Discrètement, bien qu’ayant reçu toutes les précautions pour ne rien laisser paraître, la peinture d’Emil Klein porte à sa surface le labeur de son processus de création. Plus encore qu’une trace ou un signe, c’est en tant qu’épaisseur qu’elle recouvre et occupe la toile. En superposant les couches jusqu’à satisfaction, l’artiste fabrique un feuilleté combinant en une même pâte tous ses essais. Seul l’ultime passage est visible, mais à fleur les sous-jacents s’expriment par écho. À de nombreux endroits on les devine, et avec eux les doutes et les trouvailles ; toutes ne sont pas conservées, pourtant, dans le braille de la matière subsistent les petites joies qui émaillent la pratique de la peinture quand, parfois, apparaît un instant de justesse.

Les formes qui restent – quelques lacets dénoués de lignes bleues – pourraient être des moments de topographie.
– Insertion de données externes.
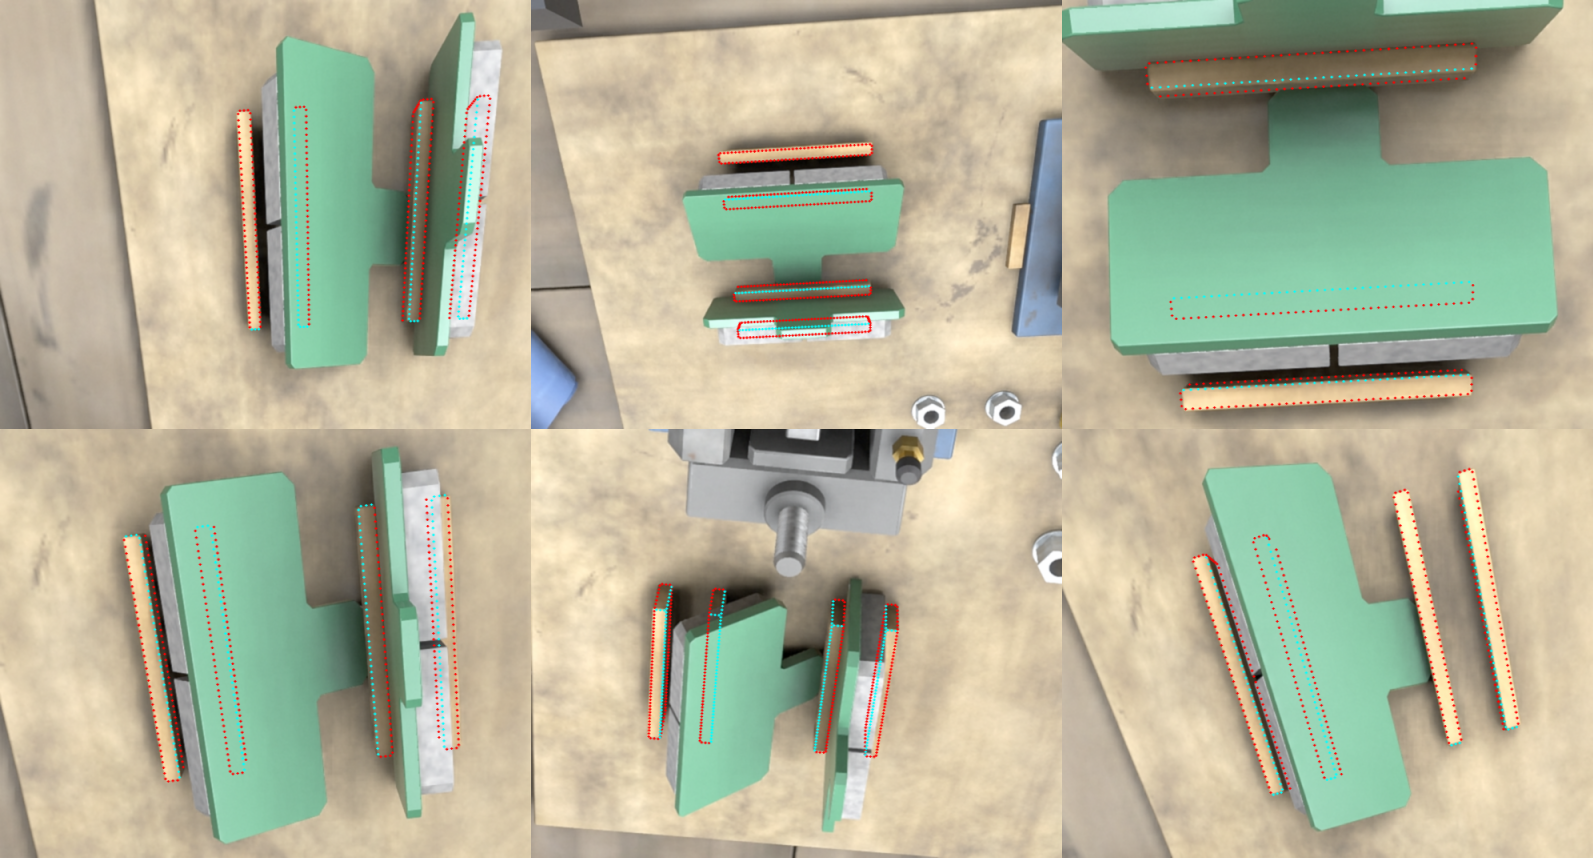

Elles dessinent sur des fonds blancs des zones précises composées de lignes droites et d’espaces mous, souvent en goulot, qui jamais ne s’arrêtent en chemin. Les boucles sont toujours refermées et répondent subtilement à la géographie du tableau. L’œuvre finie met en tension l’animalité de sa peau avec la simplicité de ses motifs. Ainsi, les tracés de l’artiste sont autant les vainqueurs du combat que se livra à elle-même la composition, que l’ultime accident d’un processus long et lent, s’étant arrêté sans avoir dit son dernier mot.

Peut-être est-ce pour cette raison que la connivence entre les tableaux présentés par Emil Klein est aussi importante. D’un seul tableau Emil Klein aurait pu en produire douze, mais la réciproque ne fonctionne pas, des quatre qu’il présente il n’aurait pu en faire qu’un. Tout quatre semblent être issu d’un unique processus, une arborescence dont ils seraient les sauvegardes d’un certain nombre d’étapes intermédiaires. On songe à l’évolution du lit d’une rivière. Le sens du cours de l’eau ne change jamais, sa destination comme son origine est fixe, mais allant de l’un à l’autre le chemin change au fil du temps. S’asséchant pour renaître ailleurs, il laisse les traces de sa vigueur se recouvrir de poussière quand, plus loin, le courant l’a entrainé.